Algunas veces, la bendición de Dios al negarnos recursos, es Él removiendo las cosas en las que nuestro corazón es tentado a confiar. ¿Y no es verdad que en nuestra falta frecuentemente aprendemos cuánto aún tenemos? Sé tan creativo como el libro de Dios te permita, ¡y entonces ve y batalla en su nombre! Como el rey David, no vamos armados de la armadura del mundo. No, nuestras piedras del arroyo son promesas de la Palabra de Dios.

  1.   Ten confianza.

El Señor es nuestro ayudador, como Filipenses nos dice, «mi Dios pues suplirá todo lo que nos falte conforme a sus riquezas en gloria en Cristo Jesús». ¿Quién es ese que está con nosotros? Hebreos ofrece una visión masiva de Dios, y si fuéramos a ser confortados y confiados esto requerirá que nuestra teología sea igualmente robusta. 

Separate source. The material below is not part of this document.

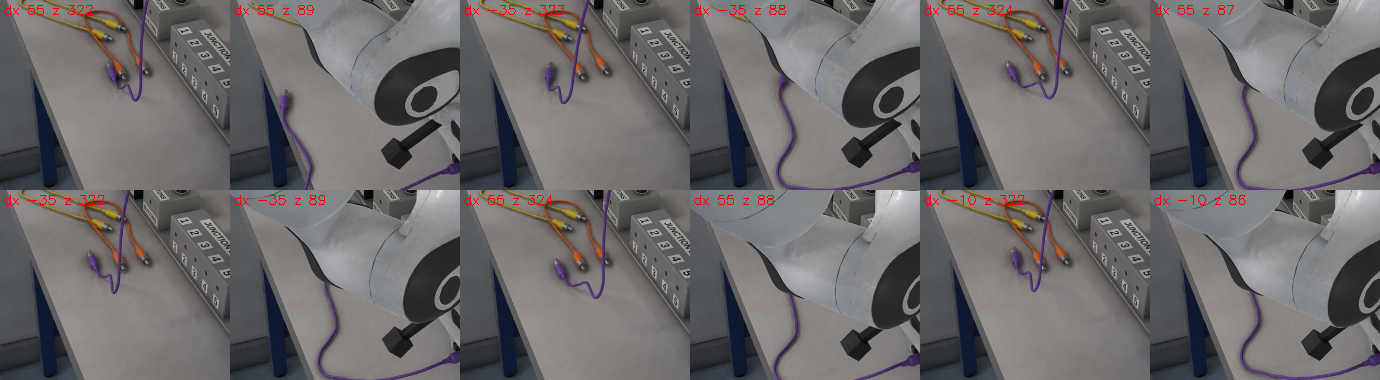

Finalmente, nunca debemos olvidar que es la sabiduría de nuestro Señor que asigna un talento al algunos, dos talentos a otros, y cinco talentos a otros. Deberíamos también notar que nuestro Señor no es irrazonable. Charles Spurgeon no es más simpático con nuestra situación que el Señor Soberano que nos la asigna. Si él ha limitado tus recursos, entonces él no extenderá sus expectativas. No, él está buscando a aquellos de nosotros a los que nos ha dado poco, para ser fiel en lo poco.